If Walgreens can give me a walk-in, one-minute flu shot, why would I wait three weeks to make a pain-in-the-ass appointment with my regular doctor's nurse to get the exact same shot and pay a lot more for the "privilege." And, oh by the way, while I'm at Walgreens, I can drop off my FedEx packages as well since every Walgreens is now a FedEx hub.
No business or industry is going to escape these kinds of shifts and the smart money is on the people thinking today about what they will need to do differently tomorrow to thrive in the new mobile and digital economy. The question that you need to be asking yourselves is not simply how do I use some of these new-fangled technologies to do my business better-- how will I use these new tools to do things for my clients and customers that I never imagined that I could do before. For example, a Chicago startup called LISA has an app that provides easy tenant access to all kinds of onsite personal services such as hair and nail care. It's like an automated concierge service for office buildings and it's just one good example of what's coming down the line.  

These ever-faster changes will have significant and disruptive impacts on the workplace and on the demands that tenants will be making on their landlords. It's not going to be enough to say that you are fairly responsive and pretty quick-- you need to have a plan that is focused not on how fast you are today, but on how fast your business is getting faster and becoming more adept and, most importantly, how capable you are of anticipating and exceeding the needs and requirements of your customers. You need to learn to skate to where the puck is headed, not chase it down the ice.
The expectations of all customers are perpetually progressive and the movement is always up and to the right. What was great yesterday-- even things that were miracles of speed and service-- are just "so whats" today. It's increasingly a "what have you done for me lately" world and if you're not meeting the demands, you can be sure that there are plenty of others ready to fill your shoes. The idea of parity, that "we're no worse than the next guy" is being blown up by new entrants with new business models that aren't held to the same old standards and aren't doing business in the same old way. Traditions these days are really just excuses offered by people who don't want to change.

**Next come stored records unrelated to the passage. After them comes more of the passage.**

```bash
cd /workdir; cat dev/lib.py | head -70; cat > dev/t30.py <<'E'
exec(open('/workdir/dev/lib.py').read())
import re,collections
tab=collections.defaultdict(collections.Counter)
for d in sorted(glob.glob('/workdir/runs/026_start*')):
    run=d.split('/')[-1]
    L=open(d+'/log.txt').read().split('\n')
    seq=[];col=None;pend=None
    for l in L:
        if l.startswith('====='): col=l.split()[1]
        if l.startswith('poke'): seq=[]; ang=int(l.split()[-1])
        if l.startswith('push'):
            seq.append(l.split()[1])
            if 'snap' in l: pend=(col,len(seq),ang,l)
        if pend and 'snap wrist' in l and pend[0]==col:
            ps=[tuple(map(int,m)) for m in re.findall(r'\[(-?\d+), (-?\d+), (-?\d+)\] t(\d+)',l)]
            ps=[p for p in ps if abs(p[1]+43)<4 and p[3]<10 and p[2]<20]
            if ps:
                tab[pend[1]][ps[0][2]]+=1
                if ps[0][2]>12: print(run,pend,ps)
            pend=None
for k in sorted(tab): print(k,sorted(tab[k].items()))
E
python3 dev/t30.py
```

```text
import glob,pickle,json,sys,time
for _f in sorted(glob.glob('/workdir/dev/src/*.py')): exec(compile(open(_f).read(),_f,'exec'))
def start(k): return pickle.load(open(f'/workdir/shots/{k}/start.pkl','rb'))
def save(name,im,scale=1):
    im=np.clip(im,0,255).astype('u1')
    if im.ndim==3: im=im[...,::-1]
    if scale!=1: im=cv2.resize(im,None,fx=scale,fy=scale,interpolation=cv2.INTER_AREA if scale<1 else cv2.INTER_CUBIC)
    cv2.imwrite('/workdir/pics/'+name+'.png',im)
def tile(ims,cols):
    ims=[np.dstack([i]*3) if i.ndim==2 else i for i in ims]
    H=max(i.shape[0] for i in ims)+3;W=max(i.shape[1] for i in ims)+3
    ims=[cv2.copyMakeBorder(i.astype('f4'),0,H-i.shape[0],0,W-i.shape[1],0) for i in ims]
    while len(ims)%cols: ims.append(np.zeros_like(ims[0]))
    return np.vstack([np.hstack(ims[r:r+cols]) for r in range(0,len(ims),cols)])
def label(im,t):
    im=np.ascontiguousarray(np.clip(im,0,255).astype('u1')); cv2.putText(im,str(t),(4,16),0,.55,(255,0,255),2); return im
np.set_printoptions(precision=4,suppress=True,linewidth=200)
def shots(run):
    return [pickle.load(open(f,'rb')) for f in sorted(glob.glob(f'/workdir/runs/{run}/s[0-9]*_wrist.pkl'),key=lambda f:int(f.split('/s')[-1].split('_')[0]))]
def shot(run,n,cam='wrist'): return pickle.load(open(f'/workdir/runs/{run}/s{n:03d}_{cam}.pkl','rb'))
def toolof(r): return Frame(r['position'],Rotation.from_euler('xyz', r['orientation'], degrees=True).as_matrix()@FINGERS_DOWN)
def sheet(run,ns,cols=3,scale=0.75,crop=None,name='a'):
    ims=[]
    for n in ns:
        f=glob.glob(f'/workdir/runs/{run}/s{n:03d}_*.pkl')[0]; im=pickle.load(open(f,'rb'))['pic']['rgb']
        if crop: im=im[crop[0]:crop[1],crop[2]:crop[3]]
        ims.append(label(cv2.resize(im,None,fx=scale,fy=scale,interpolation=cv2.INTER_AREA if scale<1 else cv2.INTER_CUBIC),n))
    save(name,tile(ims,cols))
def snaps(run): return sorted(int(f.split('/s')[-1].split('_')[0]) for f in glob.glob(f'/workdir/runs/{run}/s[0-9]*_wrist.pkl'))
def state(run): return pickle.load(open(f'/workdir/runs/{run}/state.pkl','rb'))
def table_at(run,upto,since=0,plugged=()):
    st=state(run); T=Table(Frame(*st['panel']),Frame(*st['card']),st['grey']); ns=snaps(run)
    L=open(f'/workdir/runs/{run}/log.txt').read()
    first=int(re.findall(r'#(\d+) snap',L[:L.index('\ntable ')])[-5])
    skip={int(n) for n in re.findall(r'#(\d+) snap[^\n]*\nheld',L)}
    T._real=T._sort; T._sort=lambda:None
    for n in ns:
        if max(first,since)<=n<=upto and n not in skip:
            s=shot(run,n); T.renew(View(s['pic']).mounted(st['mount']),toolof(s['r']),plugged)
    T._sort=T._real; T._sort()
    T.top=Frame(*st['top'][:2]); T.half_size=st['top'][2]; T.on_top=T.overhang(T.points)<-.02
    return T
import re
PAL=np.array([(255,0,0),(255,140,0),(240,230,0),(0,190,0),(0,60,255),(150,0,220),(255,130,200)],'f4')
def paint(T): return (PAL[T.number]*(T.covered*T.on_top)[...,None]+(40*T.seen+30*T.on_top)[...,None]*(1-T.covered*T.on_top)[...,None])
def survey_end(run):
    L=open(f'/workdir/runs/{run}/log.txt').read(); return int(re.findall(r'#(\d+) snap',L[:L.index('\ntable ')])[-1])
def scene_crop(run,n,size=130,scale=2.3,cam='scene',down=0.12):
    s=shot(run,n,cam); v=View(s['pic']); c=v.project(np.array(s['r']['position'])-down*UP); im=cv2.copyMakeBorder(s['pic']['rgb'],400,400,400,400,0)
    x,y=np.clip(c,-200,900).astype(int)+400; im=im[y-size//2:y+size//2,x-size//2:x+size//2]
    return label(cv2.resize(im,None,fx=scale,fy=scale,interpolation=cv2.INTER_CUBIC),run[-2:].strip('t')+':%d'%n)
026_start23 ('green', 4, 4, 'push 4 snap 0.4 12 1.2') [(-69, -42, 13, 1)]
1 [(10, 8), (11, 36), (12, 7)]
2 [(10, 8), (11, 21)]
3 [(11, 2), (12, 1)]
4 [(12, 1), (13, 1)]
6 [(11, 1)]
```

Now I understand that almost no one likes change, but it's really not change that's the problem. Changes when they come take place in an instant. It's overcoming the resistance to change, the reluctance to leave behind the old ways and abandon the things that have worked "pretty well" for you in the past, that keeps us from moving forward.
The hard news is that what worked for us in the past simply won't cut it in the future.  Things aren't going to be a little bit different because the shifts in the ways we do business will make a lot of the old methods and programs essentially meaningless.  And, if you don't do it to yourselves, someone else will promptly come right along to do it to you. So, now's the time to get started.

Customers and clients are increasingly fickle folks and their definition of loyalty is also new. Today, loyalty doesn't mean much more than I haven't seen anything better-- YET. I realize that that's not encouraging, but that's life in the fast lane. No one really owns the customers or clients any more...you can own the moment and the experience, but you have to deliver the goods each and every time.